Spirit food for the spring in this area can range from salal bread, dandelion soup and swamp tubers to simple teas of wild rose and huckleberry with sumac.  Offerings to the genius loci or the indigenous plant spirits can be bundles of cedar wrapped in red and burning sage, or they can be artwork of any kind (reed baskets and shell beads are nice), lay to rest in the deep forest.  Offerings should be left at the base of nursing logs or great cedars; to honor the tricksters, changers, grandmothers and others who dwell here.

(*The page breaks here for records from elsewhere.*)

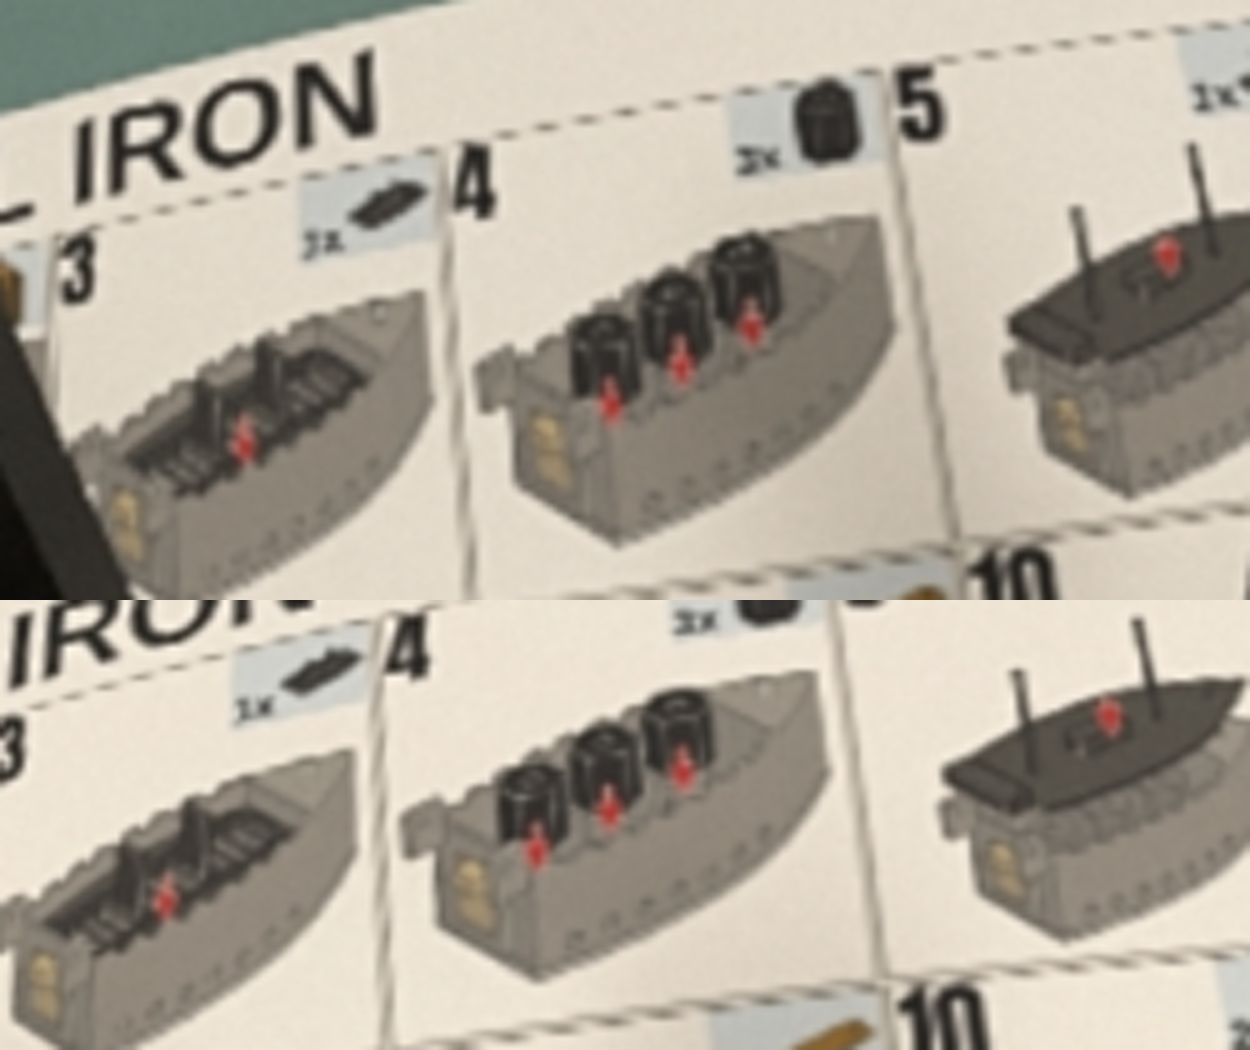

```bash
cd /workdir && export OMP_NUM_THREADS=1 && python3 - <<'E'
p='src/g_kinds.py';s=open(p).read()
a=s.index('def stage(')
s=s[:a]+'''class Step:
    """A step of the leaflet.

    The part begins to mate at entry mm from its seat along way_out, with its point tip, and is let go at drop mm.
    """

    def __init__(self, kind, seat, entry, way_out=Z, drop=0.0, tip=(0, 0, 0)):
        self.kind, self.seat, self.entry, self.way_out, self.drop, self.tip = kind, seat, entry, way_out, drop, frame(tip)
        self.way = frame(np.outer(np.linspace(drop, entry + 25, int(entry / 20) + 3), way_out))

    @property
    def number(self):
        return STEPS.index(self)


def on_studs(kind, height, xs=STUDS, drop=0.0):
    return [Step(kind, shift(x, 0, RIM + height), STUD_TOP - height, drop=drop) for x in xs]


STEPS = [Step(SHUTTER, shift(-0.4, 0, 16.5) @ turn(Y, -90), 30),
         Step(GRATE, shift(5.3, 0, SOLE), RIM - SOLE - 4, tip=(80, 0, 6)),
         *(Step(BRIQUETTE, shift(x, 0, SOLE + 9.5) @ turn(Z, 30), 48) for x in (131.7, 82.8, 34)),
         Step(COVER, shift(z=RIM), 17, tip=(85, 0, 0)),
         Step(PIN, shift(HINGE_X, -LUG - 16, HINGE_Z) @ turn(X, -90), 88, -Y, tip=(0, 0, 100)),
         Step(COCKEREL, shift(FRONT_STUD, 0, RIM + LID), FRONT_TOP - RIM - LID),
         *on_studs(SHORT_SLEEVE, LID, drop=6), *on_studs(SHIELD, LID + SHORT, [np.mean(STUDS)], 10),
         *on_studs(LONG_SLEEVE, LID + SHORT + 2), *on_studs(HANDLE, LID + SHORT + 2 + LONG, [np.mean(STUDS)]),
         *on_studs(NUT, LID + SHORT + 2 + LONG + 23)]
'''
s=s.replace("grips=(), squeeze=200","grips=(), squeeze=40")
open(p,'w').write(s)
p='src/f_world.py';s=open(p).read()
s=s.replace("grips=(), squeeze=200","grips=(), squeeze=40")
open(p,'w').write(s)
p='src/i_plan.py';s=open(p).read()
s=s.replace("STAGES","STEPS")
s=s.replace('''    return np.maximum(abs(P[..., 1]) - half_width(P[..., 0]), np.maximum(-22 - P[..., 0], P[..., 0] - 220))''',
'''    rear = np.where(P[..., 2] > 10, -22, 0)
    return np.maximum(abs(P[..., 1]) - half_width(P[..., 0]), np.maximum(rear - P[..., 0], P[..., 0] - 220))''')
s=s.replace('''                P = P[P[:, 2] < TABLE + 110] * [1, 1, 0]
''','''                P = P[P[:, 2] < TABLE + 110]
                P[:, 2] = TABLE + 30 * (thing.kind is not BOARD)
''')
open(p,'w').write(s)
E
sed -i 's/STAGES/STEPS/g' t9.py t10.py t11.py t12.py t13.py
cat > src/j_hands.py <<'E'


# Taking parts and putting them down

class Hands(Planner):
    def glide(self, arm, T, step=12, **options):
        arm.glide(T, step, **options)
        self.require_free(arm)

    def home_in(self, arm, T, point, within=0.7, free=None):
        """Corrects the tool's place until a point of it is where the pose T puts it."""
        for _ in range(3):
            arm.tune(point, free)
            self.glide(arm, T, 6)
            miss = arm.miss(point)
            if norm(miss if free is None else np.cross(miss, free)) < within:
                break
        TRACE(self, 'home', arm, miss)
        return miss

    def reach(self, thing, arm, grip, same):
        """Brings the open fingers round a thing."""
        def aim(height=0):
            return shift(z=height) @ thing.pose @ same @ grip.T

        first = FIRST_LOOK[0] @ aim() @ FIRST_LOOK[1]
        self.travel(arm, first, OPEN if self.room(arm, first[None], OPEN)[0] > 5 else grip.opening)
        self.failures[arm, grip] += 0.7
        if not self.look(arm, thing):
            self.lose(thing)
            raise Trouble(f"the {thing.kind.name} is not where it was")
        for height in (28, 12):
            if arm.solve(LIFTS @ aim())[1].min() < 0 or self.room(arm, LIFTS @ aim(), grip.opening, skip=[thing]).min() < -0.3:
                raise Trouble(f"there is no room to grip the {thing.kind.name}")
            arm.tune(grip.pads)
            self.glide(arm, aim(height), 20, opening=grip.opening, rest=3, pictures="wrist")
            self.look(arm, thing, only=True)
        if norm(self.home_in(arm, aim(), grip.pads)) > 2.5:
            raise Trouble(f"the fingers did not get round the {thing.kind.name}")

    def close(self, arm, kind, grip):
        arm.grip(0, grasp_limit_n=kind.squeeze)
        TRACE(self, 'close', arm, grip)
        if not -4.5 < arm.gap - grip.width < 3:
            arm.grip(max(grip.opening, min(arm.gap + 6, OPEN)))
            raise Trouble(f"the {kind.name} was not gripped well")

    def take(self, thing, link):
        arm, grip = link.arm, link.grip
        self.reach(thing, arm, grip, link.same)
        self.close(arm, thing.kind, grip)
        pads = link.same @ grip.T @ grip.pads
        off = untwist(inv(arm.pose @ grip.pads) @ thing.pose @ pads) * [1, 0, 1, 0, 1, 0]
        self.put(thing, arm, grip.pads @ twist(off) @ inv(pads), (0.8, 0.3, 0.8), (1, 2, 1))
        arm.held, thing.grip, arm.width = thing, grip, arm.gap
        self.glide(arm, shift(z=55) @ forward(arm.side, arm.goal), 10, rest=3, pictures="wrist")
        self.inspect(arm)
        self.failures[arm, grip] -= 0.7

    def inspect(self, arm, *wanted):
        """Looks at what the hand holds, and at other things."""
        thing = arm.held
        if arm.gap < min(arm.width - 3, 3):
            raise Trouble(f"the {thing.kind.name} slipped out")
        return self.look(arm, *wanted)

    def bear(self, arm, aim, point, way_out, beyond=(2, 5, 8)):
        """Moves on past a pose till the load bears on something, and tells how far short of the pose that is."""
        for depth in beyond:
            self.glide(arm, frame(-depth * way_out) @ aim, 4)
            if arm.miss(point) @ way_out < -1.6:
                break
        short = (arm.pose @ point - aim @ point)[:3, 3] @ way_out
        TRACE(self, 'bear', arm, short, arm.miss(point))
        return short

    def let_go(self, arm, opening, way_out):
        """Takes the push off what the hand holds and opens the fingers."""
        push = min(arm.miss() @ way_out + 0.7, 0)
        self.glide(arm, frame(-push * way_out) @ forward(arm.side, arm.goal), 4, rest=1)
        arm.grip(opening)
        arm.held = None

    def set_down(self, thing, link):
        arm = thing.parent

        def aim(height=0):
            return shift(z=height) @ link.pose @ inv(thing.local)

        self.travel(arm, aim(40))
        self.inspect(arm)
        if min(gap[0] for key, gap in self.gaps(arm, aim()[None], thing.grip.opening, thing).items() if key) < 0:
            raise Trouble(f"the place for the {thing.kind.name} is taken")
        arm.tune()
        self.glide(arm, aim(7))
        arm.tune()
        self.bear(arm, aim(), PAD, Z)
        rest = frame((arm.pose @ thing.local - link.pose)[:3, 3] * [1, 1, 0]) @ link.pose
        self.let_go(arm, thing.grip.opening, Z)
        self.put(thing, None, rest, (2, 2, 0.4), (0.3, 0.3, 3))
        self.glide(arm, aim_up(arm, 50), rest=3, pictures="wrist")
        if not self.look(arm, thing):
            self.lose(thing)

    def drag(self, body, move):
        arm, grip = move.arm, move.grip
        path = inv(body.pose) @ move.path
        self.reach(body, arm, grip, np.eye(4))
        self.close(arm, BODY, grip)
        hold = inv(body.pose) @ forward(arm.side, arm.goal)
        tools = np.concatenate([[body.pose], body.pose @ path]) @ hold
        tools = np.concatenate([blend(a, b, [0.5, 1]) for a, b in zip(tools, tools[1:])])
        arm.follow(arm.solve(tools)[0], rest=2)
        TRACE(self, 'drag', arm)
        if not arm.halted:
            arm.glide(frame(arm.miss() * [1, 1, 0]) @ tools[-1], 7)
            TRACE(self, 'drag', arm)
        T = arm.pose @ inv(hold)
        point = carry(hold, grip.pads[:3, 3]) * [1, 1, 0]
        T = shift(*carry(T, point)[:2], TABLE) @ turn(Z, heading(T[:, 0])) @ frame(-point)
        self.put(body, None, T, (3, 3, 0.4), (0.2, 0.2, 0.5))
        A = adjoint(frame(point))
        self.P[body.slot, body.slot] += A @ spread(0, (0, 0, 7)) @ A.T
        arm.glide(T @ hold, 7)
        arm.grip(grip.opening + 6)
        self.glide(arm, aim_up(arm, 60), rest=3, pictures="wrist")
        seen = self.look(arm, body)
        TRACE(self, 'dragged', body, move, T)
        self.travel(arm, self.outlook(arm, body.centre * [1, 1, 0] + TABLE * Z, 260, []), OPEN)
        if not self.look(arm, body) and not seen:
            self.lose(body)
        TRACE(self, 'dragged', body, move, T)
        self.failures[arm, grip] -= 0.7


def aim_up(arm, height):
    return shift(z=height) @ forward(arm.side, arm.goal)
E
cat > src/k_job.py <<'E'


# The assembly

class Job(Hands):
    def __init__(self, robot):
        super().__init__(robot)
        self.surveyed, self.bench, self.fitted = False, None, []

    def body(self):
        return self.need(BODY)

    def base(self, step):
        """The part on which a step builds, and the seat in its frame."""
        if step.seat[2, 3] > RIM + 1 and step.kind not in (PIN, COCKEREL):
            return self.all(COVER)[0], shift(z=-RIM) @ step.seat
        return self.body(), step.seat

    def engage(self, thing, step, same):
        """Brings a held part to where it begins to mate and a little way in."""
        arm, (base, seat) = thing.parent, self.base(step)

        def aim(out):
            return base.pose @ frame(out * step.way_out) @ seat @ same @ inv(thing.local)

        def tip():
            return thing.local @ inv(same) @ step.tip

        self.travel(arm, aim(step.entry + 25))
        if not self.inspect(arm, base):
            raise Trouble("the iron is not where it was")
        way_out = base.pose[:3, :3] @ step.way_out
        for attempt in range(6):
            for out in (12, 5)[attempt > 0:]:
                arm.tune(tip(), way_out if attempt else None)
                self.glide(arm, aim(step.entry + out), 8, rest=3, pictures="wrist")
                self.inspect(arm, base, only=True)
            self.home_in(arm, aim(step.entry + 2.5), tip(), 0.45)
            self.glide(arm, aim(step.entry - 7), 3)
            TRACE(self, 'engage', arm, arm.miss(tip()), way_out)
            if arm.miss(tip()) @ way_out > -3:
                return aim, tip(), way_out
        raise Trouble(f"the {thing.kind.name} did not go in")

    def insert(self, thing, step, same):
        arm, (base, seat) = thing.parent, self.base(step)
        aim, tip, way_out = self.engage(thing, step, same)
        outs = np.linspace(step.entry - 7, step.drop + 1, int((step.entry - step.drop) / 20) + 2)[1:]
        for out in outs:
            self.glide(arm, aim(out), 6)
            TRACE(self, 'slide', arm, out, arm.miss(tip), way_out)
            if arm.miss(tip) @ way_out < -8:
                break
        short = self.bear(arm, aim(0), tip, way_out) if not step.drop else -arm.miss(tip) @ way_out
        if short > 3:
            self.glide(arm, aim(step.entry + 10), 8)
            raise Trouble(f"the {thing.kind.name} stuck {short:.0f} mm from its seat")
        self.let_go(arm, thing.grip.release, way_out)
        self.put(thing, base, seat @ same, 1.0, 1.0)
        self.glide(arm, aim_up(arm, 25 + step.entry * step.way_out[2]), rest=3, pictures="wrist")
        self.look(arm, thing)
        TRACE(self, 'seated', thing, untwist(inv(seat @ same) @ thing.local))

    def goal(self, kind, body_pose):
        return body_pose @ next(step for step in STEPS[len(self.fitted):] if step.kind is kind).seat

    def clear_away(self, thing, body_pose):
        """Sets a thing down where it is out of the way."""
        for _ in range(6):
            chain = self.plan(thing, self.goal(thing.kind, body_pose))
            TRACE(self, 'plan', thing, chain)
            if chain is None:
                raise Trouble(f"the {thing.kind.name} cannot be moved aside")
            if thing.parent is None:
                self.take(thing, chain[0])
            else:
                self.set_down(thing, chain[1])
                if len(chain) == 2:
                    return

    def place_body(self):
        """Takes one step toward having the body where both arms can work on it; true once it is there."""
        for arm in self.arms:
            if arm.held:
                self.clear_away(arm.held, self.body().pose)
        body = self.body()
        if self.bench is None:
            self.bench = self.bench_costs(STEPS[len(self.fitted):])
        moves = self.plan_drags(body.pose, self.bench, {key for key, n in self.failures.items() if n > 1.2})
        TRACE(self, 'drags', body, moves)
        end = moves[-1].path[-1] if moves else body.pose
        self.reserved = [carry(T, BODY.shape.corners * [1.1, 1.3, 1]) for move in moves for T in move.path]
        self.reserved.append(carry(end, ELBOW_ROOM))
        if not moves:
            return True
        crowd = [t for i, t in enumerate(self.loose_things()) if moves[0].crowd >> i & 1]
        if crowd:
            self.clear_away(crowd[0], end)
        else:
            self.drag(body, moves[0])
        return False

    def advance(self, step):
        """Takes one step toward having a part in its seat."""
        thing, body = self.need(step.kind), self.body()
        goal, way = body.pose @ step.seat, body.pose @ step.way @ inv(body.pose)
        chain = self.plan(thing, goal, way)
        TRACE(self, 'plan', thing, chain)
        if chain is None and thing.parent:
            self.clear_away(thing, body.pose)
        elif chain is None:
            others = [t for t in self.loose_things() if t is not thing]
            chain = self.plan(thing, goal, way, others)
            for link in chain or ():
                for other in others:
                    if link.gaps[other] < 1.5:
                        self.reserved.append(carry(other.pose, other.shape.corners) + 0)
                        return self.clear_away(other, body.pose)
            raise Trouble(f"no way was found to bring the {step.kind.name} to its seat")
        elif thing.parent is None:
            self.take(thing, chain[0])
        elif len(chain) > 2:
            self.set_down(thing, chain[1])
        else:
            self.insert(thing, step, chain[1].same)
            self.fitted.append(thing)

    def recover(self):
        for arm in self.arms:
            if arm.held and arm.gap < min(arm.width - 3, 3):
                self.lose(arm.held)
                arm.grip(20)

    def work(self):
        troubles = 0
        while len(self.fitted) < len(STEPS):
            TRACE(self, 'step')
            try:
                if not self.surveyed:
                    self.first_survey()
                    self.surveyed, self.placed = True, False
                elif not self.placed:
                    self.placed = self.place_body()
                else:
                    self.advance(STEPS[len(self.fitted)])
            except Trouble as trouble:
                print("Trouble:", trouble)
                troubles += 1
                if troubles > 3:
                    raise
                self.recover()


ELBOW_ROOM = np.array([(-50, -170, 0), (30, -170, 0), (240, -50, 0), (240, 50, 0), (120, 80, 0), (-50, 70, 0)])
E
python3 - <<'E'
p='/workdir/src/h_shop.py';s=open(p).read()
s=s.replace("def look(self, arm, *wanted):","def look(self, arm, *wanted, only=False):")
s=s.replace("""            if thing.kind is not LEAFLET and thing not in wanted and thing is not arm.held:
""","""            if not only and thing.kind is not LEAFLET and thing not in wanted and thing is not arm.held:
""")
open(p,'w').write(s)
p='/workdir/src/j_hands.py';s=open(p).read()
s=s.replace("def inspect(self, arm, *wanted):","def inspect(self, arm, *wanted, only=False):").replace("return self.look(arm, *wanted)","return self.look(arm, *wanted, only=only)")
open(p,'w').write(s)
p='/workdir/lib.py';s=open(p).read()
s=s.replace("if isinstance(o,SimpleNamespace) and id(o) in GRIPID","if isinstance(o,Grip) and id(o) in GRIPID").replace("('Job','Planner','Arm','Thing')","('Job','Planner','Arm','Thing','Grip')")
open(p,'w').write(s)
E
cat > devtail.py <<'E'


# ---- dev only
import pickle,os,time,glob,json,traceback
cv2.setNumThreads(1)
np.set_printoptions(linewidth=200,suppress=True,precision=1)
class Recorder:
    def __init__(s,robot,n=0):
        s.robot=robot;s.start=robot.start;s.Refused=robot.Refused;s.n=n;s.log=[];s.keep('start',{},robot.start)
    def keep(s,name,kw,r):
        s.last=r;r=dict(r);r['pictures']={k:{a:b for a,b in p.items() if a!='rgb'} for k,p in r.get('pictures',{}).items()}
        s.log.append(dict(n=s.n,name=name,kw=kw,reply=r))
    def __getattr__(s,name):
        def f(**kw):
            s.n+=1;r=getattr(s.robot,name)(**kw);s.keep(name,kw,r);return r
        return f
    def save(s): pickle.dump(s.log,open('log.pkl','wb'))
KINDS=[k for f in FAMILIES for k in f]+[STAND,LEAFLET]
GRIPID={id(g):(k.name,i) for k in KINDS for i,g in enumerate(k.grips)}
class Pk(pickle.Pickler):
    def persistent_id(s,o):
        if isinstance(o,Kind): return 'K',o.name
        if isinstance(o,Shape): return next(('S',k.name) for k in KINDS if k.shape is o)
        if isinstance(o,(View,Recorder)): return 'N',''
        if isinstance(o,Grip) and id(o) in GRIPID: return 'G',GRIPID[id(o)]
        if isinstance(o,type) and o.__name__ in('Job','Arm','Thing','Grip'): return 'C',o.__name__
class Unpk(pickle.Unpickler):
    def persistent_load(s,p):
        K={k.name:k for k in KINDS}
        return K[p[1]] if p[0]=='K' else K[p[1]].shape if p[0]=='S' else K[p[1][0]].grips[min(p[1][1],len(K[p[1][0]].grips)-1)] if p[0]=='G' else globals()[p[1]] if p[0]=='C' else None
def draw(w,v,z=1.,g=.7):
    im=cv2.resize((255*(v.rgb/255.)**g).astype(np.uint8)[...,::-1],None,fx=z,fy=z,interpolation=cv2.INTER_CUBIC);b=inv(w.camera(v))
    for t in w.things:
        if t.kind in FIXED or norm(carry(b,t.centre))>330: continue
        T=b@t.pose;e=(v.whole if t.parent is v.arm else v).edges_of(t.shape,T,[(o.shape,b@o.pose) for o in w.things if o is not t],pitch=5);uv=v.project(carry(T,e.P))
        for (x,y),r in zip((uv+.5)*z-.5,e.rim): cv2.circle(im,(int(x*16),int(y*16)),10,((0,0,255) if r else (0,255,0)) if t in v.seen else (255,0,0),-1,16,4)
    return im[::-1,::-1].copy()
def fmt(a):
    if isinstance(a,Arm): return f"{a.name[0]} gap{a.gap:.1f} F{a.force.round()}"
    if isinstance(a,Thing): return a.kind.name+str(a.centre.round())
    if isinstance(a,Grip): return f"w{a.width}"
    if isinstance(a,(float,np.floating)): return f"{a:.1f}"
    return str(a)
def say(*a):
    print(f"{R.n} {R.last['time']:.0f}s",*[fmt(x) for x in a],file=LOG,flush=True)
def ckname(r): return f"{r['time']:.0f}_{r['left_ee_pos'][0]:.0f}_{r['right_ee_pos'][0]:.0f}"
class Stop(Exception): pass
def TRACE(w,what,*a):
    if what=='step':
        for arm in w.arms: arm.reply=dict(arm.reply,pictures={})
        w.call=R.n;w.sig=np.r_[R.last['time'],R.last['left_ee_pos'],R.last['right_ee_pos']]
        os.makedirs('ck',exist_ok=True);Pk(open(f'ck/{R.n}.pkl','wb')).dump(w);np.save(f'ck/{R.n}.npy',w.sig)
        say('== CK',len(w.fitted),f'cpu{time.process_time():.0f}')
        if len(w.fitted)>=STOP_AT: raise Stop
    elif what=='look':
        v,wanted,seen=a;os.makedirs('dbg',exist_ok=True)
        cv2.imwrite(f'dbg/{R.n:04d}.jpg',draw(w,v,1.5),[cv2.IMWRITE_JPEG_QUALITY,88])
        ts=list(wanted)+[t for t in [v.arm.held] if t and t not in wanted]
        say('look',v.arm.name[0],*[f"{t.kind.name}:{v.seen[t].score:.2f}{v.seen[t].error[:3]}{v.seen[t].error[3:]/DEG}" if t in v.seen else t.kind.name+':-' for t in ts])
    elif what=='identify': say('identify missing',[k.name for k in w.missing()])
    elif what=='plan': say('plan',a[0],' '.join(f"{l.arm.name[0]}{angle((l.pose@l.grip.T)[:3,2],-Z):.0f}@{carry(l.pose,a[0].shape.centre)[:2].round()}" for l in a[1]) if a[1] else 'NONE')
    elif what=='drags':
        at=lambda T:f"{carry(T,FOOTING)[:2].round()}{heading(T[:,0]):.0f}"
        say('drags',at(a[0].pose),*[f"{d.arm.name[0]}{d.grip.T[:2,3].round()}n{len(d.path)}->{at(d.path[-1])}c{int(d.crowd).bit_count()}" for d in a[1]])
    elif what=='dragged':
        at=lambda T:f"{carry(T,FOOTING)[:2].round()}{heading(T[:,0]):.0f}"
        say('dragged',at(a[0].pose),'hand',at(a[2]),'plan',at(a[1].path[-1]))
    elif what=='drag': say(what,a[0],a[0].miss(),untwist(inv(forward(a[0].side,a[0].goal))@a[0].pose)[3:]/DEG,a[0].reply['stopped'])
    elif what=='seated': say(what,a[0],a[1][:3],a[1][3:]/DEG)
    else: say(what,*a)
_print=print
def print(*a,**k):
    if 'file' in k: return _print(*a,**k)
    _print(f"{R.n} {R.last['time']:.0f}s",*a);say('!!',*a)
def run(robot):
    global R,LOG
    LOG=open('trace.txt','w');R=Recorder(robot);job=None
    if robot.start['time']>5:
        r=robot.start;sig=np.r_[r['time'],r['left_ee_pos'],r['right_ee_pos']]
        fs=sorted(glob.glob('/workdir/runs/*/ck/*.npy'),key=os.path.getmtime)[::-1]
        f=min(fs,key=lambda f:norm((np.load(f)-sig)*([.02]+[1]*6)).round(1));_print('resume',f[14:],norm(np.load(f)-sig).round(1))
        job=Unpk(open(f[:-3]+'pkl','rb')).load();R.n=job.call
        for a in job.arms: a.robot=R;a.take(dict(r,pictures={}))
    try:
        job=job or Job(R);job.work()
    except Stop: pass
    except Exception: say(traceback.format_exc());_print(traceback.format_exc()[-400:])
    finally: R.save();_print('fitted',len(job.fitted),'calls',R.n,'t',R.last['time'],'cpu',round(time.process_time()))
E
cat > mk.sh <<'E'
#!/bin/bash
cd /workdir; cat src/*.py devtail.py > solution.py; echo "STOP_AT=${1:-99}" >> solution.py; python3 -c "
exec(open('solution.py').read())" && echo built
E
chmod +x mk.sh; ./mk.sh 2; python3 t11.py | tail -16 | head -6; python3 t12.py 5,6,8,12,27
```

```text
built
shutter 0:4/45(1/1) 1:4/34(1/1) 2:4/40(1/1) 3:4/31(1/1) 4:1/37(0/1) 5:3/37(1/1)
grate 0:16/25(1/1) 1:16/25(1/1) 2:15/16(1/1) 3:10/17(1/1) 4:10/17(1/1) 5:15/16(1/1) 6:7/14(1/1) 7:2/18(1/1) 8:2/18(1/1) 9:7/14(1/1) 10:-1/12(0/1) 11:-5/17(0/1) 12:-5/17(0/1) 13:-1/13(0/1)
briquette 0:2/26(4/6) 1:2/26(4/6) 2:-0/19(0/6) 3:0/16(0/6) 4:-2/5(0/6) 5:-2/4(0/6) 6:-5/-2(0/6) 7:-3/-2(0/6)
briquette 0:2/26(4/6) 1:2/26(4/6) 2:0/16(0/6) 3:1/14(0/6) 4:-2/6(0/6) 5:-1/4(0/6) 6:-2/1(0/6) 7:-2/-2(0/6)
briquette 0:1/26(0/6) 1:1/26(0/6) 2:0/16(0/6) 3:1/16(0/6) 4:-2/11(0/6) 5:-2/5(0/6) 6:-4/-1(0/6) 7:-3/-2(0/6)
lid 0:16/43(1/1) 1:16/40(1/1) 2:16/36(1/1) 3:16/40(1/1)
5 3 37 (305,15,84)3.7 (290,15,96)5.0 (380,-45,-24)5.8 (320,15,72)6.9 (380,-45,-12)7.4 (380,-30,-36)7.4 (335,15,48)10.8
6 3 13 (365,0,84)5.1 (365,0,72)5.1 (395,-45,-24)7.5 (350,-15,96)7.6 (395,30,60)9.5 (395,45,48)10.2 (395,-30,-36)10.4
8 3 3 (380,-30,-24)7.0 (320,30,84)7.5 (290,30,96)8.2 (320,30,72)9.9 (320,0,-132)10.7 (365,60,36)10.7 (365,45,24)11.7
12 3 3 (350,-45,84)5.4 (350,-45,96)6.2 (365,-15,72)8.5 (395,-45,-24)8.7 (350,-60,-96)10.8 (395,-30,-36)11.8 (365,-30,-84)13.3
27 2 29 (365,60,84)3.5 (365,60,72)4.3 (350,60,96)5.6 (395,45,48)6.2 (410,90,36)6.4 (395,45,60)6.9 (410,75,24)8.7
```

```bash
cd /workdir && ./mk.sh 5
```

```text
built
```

    Even if you're not indigenous American or part of the native community of the Pacific Northwest, if you live in King County, I urge you to honor the spirits here when you work spiritually.  Acknowledge the land, the people and the spirits who rule this place in some form, even if it's just a prayer to Raven or the respectful use of the land for ritual- the spirits here are powerful, kind, ancient and no-where near dead.  They have not been pushed out of the culture here, they've been included into the city fabric, the cultural identity of Seattle- schools, totems, street artwork and architecture; much of it here honors not just the people, but their spiritual figures from whom we get our local names and folklore.

I hope spring brings you the fires of inspiration; that the spirits speak wisdom to you in the form of green things.